Scoured Mirror

Lahaie’s emptying machines:
“Lahaie’s works [motor, glass, light] offer themselves as devices for emptying the mind. Only when their rhythm and the surprise of their shifting nuances come tuned just right can they placate the impatient eyes and minds molded by the speed culture of today.” -Ken Baker, Art Critic, San Francisco Chronicle, CA

Swell – Spill
Scoured and polished mirrored glass, motors, stainless steel
11″h x 14″d x 7’w, 2019

In 'Swell-Spill,' slowly rotating glass panels mimic the visual impact and speed of the waves from the artist's experience as an open water swimmer. The waves are taller, and they move more slowly as they approach the shore. The reflective and transmissive surfaces of these panels send and receive light across the gallery space. The dark shadows spilling across the horizon are a reminder of the state of our oceans.

Above, Below, Around
Mirrored glass, stainless steel, low RPM motor
9.5” h x 27.5” w x 10.5” d, 2009

Above Below Around: Transmitted light below glass casts a topographical/landscape-like shadow. The reflected light from the mirror casts atmospheric light patterns that cycle across the space to the viewer and return to their source.

Kinetic Tea House
A residency at the California State University, Sacramento, provided the opportunity for the sculpture students to collaborate with visiting artists during a residency. In response to the recently opened Sokiku Nakatani Tea Room in the University Library Gallery, Lahaie built a Kinetic Tea House.
She had traveled to Japan in the 1980s and participated in a formal Japanese tea ceremony, where the attention to the beauty of the tea implements and the precision of serving the tea became, to her, an ultimate expression of hospitality.

Kinetic Tea House, four implements:
“Tea Cups” are elliptical mirrors that serve up ovals of reflected light that traverse the walls, ceiling, and floor of the gallery, an expression of “good heart” to the visitor and guest.

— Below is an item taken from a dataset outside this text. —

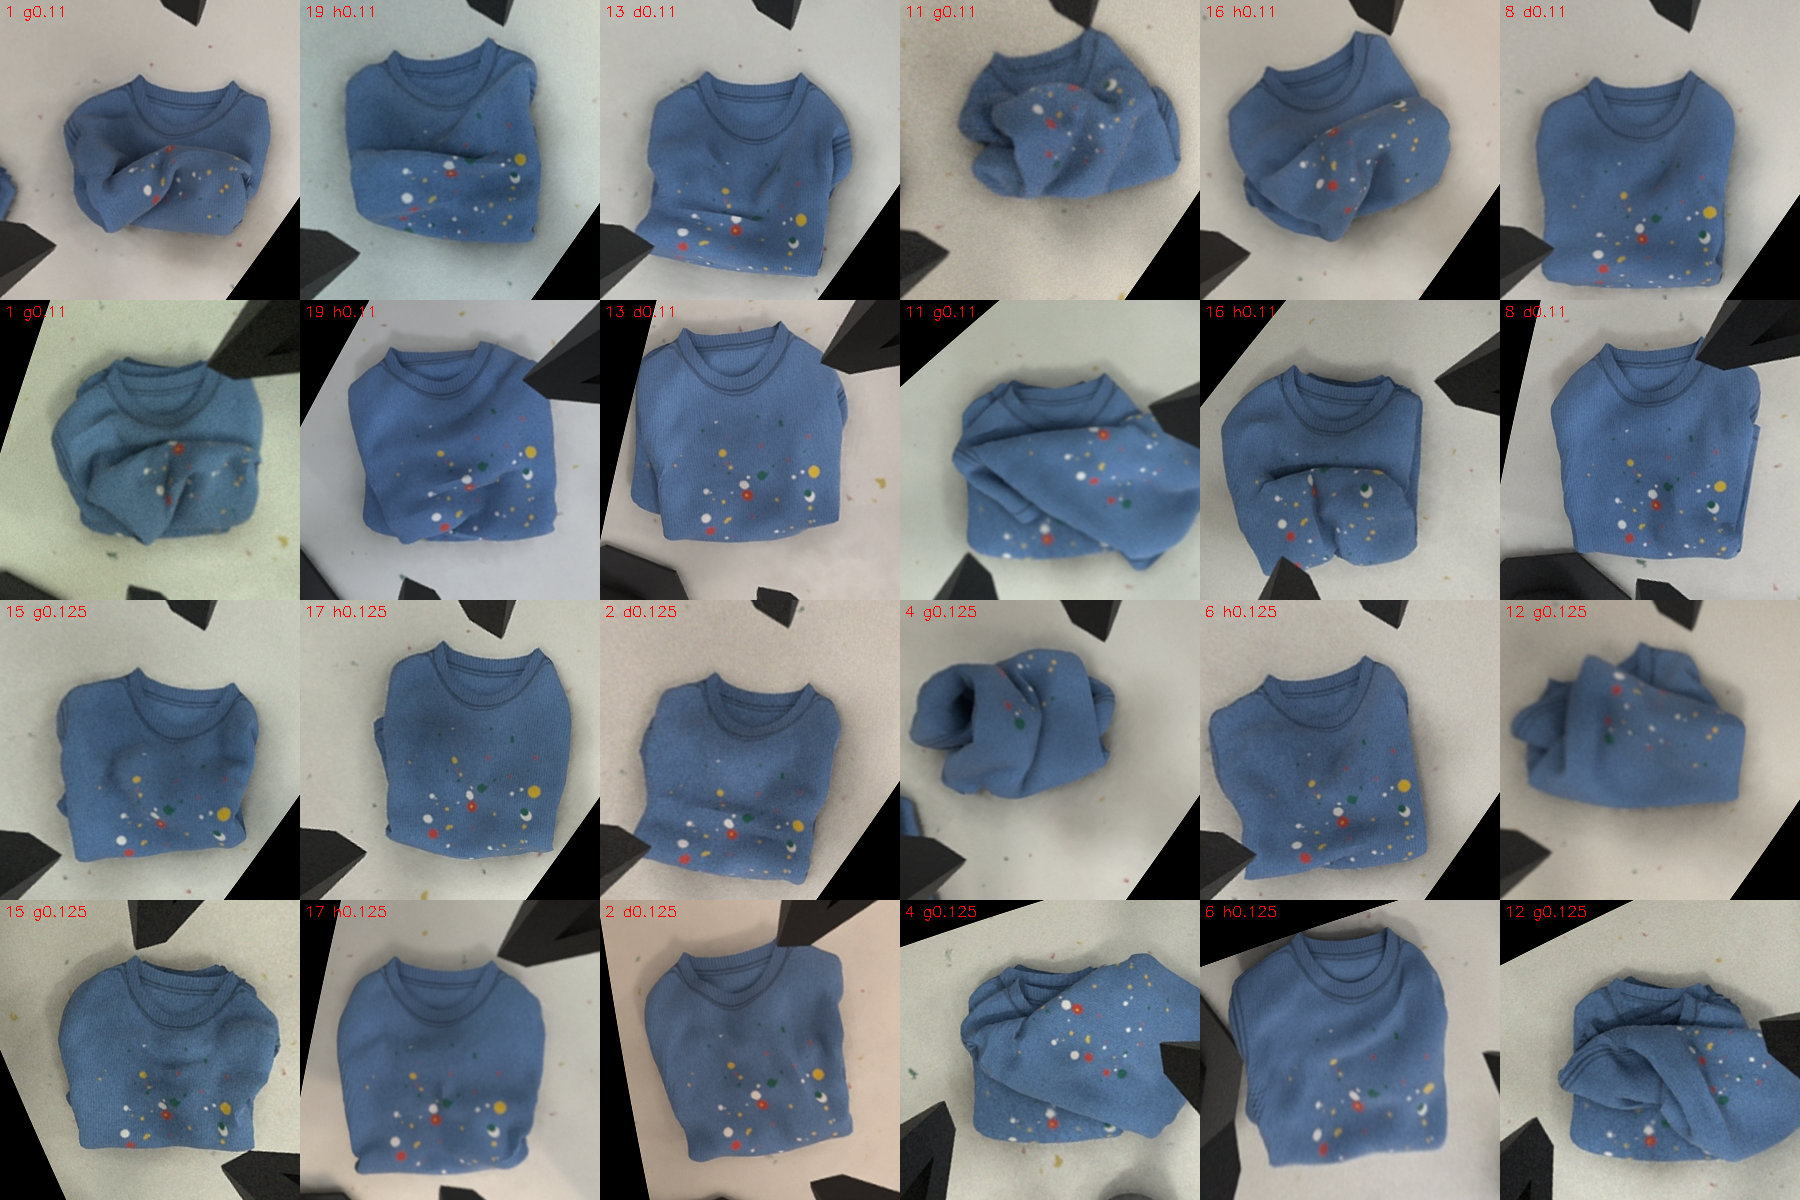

The scouring of the gray protective paint from the back of the mirrors reveals a layer of paint the color of red clay. 

“Silver Horizon” is the water container for the tea. 

“Chabana Whisk” combines a reference to the Japanese art of flower arrangement for the tea ceremony with reference to the sound of the whisk stirring the tea, shhh… as when two brushes kiss. The tabletop is painted with red clay slip, and the golden brush slowly removes it layer by layer.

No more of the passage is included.